I visited northern India in May this year to see the progress there. I was very excited to visit northern Nigeria in June, because the progress there since my last visit in February 2009 has been especially impressive. As of 14 July, only five cases due to wild polio viruses were reported in Nigeria this year, versus hundreds last year. I spent most of my first day in Kano, one of the northern states most vulnerable to polio. I met with community leaders, visited a local health centre and stopped in at an informal school where students study the Koran in Arabic.
On the streets and most everywhere else we went, I noticed so many young children around. Nigeria has more people by far than any other African country, and more than 40 percent of them are under the age of 15. That makes polio immunisation a big challenge. Kano had just begun a campaign to immunise more than 6 million children under the age of five. Part of the challenge is overcoming fear and suspicion. In Kano in the past, false rumors linked immunisation to sterility and HIV. Community leaders told me that because polio vaccine is free and brought to people in their homes, some people think there must be something wrong with it.
Community leaders play a critically important role in helping to overcome mistrust, and a big focus of anti-polio efforts is on informing these leaders and enlisting their support. Another ironic thing I noticed was that because polio cases have been dramatically reduced, it’s more difficult to know whether local immunisation campaigns are reaching everyone they need to reach, particularly sub-populations that may be more at risk. Without many actual cases, you have to rely on other ways of monitoring immunisation rates, and the different measures are sometimes quite inconsistent. I think we need to look at how to help get more reliable data to guide our efforts and ensure they’re effective.

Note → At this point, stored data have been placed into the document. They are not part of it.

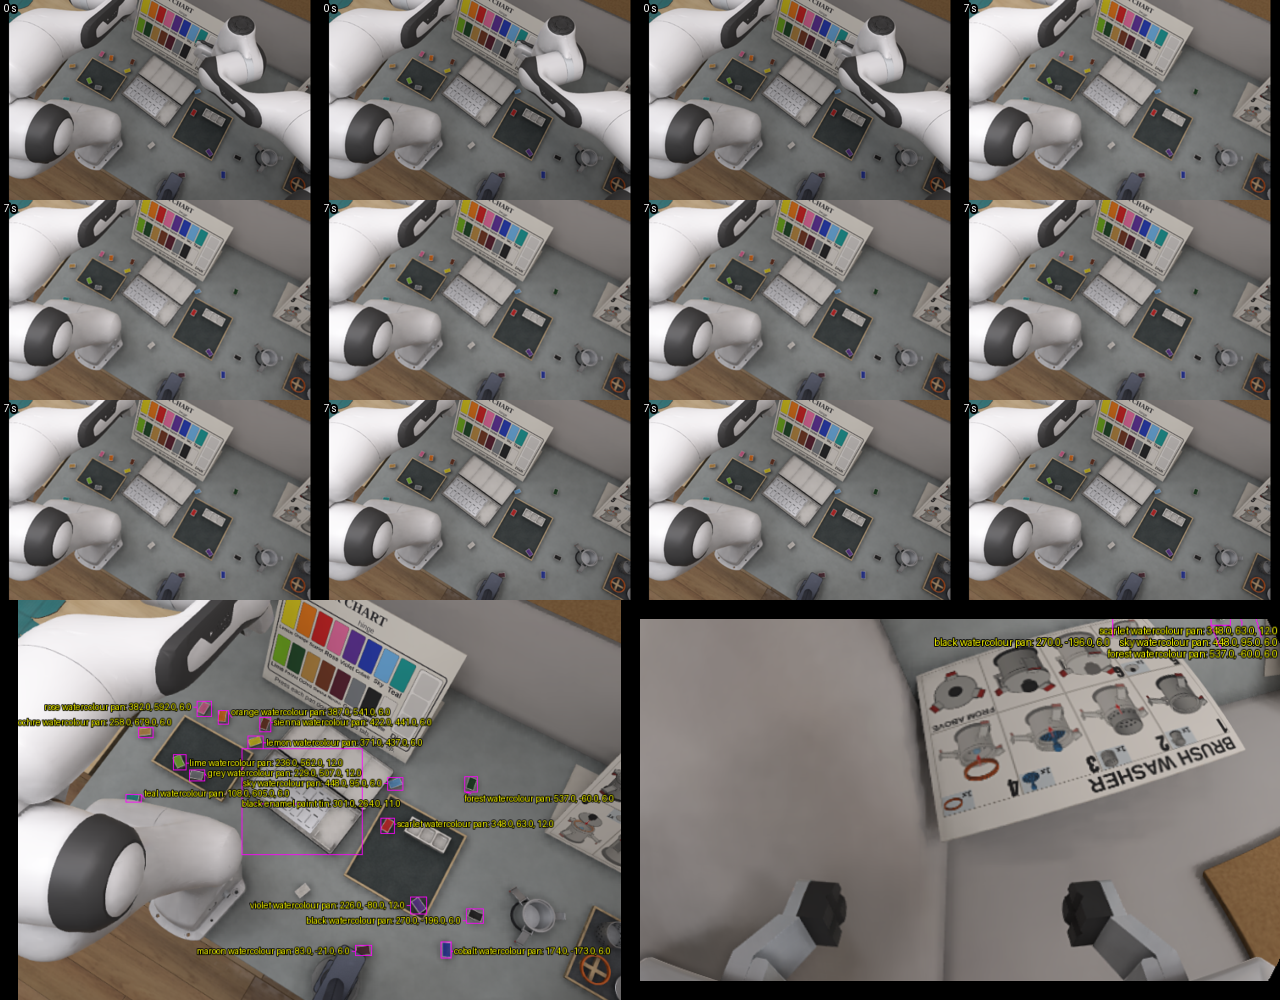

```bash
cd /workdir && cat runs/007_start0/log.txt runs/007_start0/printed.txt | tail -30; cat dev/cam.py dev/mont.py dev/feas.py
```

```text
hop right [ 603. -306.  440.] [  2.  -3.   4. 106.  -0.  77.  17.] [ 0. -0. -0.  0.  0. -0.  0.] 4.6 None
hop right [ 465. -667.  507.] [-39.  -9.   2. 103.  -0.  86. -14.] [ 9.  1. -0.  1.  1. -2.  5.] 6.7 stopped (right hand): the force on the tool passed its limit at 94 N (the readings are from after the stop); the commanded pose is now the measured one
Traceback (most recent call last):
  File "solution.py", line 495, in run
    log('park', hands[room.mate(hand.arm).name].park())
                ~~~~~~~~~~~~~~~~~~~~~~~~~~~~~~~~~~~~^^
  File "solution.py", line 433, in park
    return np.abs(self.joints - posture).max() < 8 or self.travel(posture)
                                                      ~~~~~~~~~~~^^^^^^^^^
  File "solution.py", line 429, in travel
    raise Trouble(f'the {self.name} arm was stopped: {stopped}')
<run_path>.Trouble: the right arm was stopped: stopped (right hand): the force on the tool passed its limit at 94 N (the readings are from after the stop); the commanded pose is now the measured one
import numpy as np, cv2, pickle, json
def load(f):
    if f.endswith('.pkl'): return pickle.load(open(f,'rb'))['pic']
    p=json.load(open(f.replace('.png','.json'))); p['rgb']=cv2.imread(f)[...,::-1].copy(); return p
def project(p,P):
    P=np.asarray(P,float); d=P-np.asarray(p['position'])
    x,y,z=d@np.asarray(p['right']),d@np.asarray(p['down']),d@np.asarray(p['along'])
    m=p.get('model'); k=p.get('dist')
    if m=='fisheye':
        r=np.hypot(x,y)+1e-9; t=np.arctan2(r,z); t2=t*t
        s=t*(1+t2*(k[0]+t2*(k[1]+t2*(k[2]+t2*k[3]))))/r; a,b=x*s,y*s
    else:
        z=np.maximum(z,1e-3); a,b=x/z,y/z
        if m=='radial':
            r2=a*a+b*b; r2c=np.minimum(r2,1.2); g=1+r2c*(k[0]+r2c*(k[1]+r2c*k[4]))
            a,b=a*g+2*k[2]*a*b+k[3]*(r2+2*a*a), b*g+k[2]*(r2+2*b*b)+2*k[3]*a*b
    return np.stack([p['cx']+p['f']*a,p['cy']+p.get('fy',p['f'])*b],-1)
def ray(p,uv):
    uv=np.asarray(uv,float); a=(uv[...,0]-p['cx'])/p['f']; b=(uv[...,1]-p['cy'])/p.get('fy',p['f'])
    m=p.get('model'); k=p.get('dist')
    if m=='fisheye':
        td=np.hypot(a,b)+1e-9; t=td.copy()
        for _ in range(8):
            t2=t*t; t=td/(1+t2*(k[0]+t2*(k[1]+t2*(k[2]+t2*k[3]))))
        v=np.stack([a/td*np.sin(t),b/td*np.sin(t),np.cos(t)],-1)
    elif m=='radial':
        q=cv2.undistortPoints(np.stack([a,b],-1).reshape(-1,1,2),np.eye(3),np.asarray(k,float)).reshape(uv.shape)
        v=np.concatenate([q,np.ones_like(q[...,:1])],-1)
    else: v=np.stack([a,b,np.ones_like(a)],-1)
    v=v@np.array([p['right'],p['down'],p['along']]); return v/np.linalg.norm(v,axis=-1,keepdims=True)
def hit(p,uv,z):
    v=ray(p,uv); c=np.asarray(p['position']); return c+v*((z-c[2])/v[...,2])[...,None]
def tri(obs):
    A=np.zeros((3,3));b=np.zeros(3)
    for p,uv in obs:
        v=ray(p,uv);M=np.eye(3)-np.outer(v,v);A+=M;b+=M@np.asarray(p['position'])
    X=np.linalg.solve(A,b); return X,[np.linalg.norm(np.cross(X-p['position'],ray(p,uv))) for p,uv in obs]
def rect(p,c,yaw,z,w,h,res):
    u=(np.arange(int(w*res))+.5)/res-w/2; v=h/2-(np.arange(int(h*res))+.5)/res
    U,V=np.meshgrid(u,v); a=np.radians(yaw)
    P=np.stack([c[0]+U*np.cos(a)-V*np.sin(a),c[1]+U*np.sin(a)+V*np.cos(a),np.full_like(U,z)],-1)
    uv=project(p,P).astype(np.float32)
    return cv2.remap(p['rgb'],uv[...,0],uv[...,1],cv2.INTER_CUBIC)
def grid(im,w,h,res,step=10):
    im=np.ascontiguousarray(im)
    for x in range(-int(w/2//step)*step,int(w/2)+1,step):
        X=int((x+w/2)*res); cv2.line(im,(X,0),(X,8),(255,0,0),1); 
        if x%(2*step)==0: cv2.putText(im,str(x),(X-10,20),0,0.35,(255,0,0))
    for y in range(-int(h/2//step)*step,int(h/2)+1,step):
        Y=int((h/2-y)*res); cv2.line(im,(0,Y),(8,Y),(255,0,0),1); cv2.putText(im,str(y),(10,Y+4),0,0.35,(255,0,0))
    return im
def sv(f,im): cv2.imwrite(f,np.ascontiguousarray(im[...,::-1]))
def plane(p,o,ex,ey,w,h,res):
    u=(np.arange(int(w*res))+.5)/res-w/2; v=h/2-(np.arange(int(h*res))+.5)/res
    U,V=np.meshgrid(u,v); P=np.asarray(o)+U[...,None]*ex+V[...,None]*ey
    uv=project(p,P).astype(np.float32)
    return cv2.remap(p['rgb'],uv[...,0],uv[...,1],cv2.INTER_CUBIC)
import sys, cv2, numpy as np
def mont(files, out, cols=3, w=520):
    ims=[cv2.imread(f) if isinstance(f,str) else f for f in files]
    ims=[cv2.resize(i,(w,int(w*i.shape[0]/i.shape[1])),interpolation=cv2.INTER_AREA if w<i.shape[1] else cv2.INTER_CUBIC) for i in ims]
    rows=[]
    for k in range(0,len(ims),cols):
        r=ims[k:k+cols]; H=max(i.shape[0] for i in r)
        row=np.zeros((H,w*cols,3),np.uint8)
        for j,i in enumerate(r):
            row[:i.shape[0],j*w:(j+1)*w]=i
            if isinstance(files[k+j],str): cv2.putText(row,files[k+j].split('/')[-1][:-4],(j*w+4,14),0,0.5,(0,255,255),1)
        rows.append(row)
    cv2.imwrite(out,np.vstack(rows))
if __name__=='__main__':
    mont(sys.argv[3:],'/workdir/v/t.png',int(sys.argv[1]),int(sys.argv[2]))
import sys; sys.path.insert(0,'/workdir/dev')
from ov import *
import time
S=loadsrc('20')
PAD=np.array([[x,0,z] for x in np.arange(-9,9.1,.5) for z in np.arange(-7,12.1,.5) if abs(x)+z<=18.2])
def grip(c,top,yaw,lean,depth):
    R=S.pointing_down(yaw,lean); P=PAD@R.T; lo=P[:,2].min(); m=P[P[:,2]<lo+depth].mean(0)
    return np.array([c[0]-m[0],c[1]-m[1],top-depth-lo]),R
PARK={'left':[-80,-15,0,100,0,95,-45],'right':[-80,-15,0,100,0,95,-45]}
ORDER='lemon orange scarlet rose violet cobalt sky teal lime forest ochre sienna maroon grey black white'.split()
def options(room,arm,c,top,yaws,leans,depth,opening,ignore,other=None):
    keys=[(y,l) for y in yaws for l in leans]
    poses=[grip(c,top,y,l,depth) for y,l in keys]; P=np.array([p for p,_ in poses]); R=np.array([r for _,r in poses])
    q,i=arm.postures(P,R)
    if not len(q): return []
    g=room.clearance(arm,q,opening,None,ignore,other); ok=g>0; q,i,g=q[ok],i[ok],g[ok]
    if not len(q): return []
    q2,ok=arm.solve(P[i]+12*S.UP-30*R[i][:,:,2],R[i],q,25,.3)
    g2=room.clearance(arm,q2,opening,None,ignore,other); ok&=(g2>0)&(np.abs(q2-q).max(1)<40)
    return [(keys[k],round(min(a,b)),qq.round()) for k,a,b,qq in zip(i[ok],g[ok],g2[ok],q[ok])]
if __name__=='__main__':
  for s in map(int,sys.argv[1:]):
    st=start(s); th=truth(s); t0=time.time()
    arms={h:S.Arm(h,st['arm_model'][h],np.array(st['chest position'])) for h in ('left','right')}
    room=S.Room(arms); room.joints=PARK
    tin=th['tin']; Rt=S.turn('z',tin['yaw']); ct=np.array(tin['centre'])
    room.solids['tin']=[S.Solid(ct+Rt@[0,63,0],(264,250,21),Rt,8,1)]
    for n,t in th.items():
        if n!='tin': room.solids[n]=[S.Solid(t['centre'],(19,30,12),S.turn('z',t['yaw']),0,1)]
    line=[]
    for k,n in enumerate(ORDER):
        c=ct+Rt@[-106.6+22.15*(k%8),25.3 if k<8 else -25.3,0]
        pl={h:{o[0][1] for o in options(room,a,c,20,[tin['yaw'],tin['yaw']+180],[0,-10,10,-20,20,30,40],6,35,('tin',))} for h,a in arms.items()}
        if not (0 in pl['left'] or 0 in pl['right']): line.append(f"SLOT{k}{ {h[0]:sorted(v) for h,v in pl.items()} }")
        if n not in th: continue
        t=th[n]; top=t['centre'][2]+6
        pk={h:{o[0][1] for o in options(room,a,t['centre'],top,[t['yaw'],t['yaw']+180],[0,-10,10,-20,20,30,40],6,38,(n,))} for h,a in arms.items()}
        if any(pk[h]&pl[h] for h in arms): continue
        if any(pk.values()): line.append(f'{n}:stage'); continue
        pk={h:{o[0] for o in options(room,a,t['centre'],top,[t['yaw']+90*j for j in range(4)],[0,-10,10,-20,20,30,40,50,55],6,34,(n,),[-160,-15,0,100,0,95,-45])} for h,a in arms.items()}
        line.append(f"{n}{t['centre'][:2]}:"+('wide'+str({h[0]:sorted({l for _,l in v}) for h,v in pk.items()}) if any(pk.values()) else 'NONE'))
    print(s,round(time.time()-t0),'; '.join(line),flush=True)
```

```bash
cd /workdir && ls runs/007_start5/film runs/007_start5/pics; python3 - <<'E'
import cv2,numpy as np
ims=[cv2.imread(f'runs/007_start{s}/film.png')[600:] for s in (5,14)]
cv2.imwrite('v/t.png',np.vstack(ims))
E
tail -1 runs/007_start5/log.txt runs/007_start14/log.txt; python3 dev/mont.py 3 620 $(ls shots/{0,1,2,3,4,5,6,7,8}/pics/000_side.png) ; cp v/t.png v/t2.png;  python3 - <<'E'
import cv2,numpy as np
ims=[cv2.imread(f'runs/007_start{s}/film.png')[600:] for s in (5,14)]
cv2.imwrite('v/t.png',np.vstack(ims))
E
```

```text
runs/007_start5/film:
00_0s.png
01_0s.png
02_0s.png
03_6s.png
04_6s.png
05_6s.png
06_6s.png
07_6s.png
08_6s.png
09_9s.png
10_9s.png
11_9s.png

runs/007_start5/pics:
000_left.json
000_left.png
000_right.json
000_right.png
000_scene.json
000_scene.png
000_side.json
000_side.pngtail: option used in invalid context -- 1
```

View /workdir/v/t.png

Also of concern is the risk that progress against polio in Kano might be undermined by the virus filtering back in from neighbouring countries and other parts of northern Nigeria. Increasingly, the problem needs to be approached on a regional basis. The school we visited was very interesting. It didn’t really look like a school. There were no classrooms, just children sitting on the street, against a wall or under a tree, holding slates with Arabic script written on them. I asked one of the boys to recite the lesson from his slate, and he did. That night in Abuja, the Nigerian capital, I had dinner with government officials including the Minister of Health, Onyebuchi Chukwu.
It was interesting to learn about some of the creative approaches being used to inform Nigerians about the importance of immunisation. Pro-immunisation messages are being embedded in the plot-lines of popular TV entertainment programs, for example. One of Nigeria’s largest mobile phone service providers has agreed to send out about 25 million free text messages on polio and health. The next day I had a number of meetings including a session with several state governors and one with Nigeria’s new President, Goodluck Jonathan.

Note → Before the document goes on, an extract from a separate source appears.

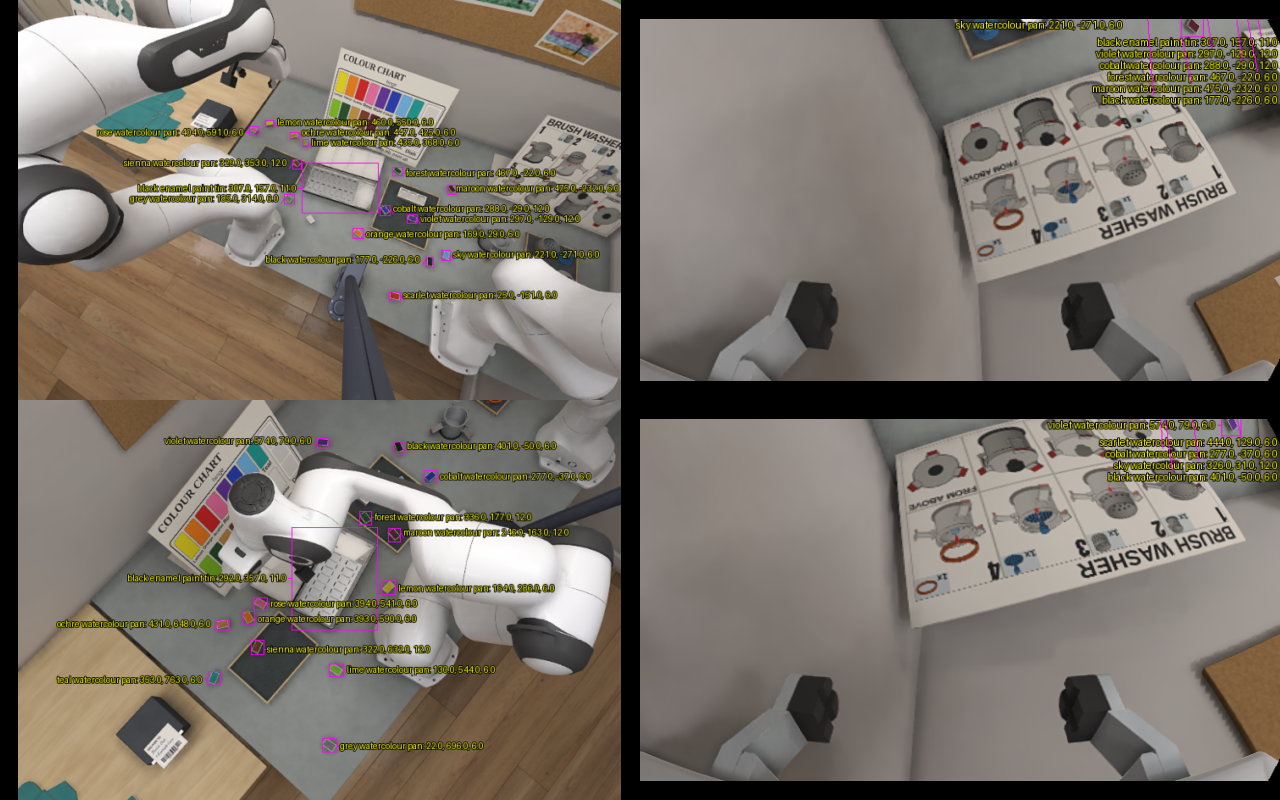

Commitment from Nigeria’s leaders has been crucial in advancing the nation’s fight against polio. A recurring theme I picked up from the people I talked to was the importance of using what we’ve learned and accomplished in the drive against polio to fight other illnesses such as infant diarrhoea, respiratory ailments and malaria. I do believe that polio eradication helps strengthen routine immunisation, which has the potential to save the lives of large numbers of children. Wherever I go, I always find that saving children’s lives is a universal concern.
I was very impressed with Nigeria’s progress against polio. I tried to encourage everyone to not let up.